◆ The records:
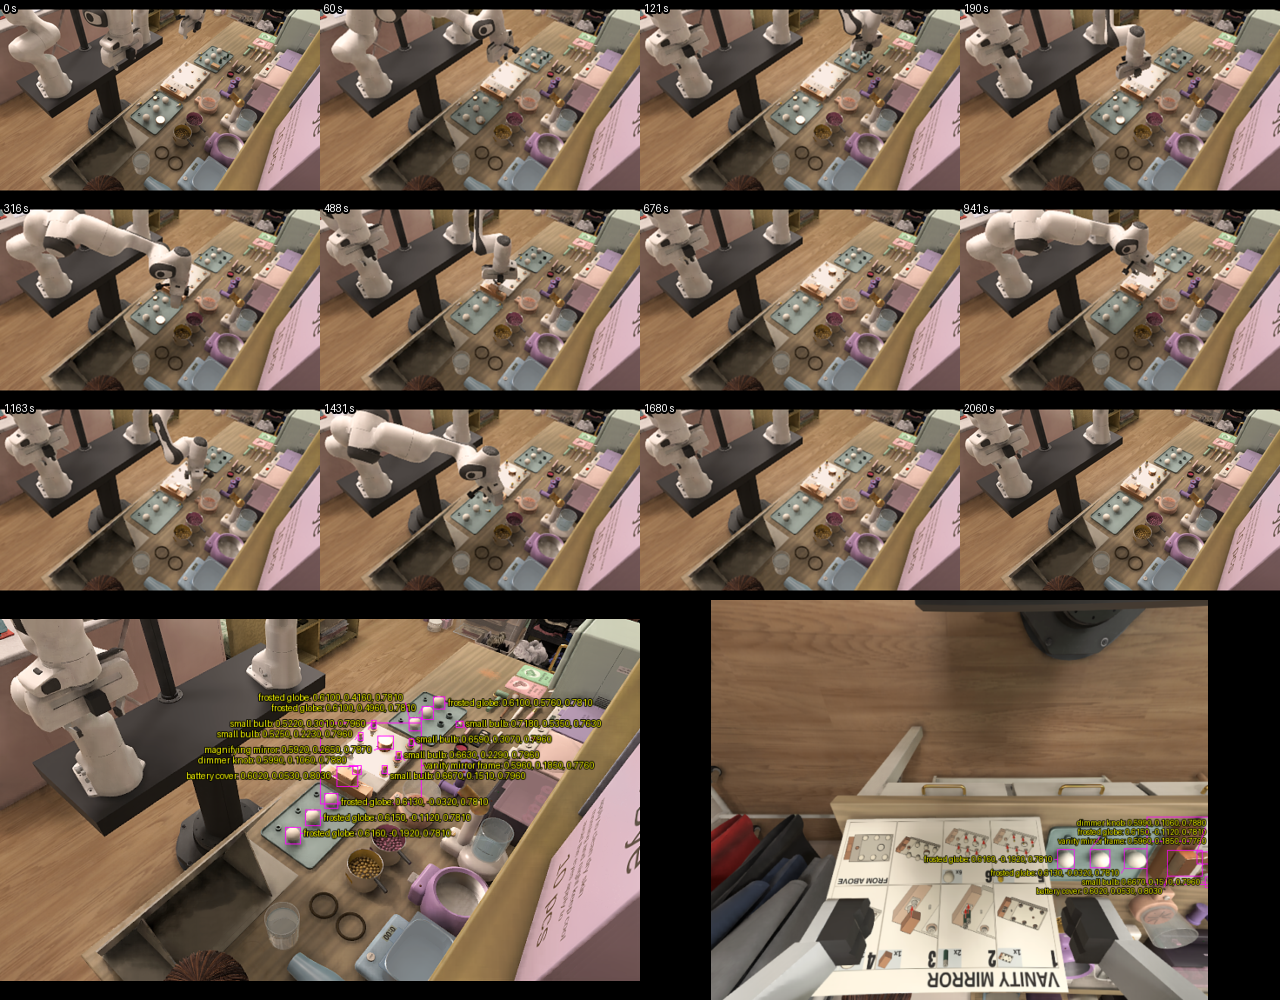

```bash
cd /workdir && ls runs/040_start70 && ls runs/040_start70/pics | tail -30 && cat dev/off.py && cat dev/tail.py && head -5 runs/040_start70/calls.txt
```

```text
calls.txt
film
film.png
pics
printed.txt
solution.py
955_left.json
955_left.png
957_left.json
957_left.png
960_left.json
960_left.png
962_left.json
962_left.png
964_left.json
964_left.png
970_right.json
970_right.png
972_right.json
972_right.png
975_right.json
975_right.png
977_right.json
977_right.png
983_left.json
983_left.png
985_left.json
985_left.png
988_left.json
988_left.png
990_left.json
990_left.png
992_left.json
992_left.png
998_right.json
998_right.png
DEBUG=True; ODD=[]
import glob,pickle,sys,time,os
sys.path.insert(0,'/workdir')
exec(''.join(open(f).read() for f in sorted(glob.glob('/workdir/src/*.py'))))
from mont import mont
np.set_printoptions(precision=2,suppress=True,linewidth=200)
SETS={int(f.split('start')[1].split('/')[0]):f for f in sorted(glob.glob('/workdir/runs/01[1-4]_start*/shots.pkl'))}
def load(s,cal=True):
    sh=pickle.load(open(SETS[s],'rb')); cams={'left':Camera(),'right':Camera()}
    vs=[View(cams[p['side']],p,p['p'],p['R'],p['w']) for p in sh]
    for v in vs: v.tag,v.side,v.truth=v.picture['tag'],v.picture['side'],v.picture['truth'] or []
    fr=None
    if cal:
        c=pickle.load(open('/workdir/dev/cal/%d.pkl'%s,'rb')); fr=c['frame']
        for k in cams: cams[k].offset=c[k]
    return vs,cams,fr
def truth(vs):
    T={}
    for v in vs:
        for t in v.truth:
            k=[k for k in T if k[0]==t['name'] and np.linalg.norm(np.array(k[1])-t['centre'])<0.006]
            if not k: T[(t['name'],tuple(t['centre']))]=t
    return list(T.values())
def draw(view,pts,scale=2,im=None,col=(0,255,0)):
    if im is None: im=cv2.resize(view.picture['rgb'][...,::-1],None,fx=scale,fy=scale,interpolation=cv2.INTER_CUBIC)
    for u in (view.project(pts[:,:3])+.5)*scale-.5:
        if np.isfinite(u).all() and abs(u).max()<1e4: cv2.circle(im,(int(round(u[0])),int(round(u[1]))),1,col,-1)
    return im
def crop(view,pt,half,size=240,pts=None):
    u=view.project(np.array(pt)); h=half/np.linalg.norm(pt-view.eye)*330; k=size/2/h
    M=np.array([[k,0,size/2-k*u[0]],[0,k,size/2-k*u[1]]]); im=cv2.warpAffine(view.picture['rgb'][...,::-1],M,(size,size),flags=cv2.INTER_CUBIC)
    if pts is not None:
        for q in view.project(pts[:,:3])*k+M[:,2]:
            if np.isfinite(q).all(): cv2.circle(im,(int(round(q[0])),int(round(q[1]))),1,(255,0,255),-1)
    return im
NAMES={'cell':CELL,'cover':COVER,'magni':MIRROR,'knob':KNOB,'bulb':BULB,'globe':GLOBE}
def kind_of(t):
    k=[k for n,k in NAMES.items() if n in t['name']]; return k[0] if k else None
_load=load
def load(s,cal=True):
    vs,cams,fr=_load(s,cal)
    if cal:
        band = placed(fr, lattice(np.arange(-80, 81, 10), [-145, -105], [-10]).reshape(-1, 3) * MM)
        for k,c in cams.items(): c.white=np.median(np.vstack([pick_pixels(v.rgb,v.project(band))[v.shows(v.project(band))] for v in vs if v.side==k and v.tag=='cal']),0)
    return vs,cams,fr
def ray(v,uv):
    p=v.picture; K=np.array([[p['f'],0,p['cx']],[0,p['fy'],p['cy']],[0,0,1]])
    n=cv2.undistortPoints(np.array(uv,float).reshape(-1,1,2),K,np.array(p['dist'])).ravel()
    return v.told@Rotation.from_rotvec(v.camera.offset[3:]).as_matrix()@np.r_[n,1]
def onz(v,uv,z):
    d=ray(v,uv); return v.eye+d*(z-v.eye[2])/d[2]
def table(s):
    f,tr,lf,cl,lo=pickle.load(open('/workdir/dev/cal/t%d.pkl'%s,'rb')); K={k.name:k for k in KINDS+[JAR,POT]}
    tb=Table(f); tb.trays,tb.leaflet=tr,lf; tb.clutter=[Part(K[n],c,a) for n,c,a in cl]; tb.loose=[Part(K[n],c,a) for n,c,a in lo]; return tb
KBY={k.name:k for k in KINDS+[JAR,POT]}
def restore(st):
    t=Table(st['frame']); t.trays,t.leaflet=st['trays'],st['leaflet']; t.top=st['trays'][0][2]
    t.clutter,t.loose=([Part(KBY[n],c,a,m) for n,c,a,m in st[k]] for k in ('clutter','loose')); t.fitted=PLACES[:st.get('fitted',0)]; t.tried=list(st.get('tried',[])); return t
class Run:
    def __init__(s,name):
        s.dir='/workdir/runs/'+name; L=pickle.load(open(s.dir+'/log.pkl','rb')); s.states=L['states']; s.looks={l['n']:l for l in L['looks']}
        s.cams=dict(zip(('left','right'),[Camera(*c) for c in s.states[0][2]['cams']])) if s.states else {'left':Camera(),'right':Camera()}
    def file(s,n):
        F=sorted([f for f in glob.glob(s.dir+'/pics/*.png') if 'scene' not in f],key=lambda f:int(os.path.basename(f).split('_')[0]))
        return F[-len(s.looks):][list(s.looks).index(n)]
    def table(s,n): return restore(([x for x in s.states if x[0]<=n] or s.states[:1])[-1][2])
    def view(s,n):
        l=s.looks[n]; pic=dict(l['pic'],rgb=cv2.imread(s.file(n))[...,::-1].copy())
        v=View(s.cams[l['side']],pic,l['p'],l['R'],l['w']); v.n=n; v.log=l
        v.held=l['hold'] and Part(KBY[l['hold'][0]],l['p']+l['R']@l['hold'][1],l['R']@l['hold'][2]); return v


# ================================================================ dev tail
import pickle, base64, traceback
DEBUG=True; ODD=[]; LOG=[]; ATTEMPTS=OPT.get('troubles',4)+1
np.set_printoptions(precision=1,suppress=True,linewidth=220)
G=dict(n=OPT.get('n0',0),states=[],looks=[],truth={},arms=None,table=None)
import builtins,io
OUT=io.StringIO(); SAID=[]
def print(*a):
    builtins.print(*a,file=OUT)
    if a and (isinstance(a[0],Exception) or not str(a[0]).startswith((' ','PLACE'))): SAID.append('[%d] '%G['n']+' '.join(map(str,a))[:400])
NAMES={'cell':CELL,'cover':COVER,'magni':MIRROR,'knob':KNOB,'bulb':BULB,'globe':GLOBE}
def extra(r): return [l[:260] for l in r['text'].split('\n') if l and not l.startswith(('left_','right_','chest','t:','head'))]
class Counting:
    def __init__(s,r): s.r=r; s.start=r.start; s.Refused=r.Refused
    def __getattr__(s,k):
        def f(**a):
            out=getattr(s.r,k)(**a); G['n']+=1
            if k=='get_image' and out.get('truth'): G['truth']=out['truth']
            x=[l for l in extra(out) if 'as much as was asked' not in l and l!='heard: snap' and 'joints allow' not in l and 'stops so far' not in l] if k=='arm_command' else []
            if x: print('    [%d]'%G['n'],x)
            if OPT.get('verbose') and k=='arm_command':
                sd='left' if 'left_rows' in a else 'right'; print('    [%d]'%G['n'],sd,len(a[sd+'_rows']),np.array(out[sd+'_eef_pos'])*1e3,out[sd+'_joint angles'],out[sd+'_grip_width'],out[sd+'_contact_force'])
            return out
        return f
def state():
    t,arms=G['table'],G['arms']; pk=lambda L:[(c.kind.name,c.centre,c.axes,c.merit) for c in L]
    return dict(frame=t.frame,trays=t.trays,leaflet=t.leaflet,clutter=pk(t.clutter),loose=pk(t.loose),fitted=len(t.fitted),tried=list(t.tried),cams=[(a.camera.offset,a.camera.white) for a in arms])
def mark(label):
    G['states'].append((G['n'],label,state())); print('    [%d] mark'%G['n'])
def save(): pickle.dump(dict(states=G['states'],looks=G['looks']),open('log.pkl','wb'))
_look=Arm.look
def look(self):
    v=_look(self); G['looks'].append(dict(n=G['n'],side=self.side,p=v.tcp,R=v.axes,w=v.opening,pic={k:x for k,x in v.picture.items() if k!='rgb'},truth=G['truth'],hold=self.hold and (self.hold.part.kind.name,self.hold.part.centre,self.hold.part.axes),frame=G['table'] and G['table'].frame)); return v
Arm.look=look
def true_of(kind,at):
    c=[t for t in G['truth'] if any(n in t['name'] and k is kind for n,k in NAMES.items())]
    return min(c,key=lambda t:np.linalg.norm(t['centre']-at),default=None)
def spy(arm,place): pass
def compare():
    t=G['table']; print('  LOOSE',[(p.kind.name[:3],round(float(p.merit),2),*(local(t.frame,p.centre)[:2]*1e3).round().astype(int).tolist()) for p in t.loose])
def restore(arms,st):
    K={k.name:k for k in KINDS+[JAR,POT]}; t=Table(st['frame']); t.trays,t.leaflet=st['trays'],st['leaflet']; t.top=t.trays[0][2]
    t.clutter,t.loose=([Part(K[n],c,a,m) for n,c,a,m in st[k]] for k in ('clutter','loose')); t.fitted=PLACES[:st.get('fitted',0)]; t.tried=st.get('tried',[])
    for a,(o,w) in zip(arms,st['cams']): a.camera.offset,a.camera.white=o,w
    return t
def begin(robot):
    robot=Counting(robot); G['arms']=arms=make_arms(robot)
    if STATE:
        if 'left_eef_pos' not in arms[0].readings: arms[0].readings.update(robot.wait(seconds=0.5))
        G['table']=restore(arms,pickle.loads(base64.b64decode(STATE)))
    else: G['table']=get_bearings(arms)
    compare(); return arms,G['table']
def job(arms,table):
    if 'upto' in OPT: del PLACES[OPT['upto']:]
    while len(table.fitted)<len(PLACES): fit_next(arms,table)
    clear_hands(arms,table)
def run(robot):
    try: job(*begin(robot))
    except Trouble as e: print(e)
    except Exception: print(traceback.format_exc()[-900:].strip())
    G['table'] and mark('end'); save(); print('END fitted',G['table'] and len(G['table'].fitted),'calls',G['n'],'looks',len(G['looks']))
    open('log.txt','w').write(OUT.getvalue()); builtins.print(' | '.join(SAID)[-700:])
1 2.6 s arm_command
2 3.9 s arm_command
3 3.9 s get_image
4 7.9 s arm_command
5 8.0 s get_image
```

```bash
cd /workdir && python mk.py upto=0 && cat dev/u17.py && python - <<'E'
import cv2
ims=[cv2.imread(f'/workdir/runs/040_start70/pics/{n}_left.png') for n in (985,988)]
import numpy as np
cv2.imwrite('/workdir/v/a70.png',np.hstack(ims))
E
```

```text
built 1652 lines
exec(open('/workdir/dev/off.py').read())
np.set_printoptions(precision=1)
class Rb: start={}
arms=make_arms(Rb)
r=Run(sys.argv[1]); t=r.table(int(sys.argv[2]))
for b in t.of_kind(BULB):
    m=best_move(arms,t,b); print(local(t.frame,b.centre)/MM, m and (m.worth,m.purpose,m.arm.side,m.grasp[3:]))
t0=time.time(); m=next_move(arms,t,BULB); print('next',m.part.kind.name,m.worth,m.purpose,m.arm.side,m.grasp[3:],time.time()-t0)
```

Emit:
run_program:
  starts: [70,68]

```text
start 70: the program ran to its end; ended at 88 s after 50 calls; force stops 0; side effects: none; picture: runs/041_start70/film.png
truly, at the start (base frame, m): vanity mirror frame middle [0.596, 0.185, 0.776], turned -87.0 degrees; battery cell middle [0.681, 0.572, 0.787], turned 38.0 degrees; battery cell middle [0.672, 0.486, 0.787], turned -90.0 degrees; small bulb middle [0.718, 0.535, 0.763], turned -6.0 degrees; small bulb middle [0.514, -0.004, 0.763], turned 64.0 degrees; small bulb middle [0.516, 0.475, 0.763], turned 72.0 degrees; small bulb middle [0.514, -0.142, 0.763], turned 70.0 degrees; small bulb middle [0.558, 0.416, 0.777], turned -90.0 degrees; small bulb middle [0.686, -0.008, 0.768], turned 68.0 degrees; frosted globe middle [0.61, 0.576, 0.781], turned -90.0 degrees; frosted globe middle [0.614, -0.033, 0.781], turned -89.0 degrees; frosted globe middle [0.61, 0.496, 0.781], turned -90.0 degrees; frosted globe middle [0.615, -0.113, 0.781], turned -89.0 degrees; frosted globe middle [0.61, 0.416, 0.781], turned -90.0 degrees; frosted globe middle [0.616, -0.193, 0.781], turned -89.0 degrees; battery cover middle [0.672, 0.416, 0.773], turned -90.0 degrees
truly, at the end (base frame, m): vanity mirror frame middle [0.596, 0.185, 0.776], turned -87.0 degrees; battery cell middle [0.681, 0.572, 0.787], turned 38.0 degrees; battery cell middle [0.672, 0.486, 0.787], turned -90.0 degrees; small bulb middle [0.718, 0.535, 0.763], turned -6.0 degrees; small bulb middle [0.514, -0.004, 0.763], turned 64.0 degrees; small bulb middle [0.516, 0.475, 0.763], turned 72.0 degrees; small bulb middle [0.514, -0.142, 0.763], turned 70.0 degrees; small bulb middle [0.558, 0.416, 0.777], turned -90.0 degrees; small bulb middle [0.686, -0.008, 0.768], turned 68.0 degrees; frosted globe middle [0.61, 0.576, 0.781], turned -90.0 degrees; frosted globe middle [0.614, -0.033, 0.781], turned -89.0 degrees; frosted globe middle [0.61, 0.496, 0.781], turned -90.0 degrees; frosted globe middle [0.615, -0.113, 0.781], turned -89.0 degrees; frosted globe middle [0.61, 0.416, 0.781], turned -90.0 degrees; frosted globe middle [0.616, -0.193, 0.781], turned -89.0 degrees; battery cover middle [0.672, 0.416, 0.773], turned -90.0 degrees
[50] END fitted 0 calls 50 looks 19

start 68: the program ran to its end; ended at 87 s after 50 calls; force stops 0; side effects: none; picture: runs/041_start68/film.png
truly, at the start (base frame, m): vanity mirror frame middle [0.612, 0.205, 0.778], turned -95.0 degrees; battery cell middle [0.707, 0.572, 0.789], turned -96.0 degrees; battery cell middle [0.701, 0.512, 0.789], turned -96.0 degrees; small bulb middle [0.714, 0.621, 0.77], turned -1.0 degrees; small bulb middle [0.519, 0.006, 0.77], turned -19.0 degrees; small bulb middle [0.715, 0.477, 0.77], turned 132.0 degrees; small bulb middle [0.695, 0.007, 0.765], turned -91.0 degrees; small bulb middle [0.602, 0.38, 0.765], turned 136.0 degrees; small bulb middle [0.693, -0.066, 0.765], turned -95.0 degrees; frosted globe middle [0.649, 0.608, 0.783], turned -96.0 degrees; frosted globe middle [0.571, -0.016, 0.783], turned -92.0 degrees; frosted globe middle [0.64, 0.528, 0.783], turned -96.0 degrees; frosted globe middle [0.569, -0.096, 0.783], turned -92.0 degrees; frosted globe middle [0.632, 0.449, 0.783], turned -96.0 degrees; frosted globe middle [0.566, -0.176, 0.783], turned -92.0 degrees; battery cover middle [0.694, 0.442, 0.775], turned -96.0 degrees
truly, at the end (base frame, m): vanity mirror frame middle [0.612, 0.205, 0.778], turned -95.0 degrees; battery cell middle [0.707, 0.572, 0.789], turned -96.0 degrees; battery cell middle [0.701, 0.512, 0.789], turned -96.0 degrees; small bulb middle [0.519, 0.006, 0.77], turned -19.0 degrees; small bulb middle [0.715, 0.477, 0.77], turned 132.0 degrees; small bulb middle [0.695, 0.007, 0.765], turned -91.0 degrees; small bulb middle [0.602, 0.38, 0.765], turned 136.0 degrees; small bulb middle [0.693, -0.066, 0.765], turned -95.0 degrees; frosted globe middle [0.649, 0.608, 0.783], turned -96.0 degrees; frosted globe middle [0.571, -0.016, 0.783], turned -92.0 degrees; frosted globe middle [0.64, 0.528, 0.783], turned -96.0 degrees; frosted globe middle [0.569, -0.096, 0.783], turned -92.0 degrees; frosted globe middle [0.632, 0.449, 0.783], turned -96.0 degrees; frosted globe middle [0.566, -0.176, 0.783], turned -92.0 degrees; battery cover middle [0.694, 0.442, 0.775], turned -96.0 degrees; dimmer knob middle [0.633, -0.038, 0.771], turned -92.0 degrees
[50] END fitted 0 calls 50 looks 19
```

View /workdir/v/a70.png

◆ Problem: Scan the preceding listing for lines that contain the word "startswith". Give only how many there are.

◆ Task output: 2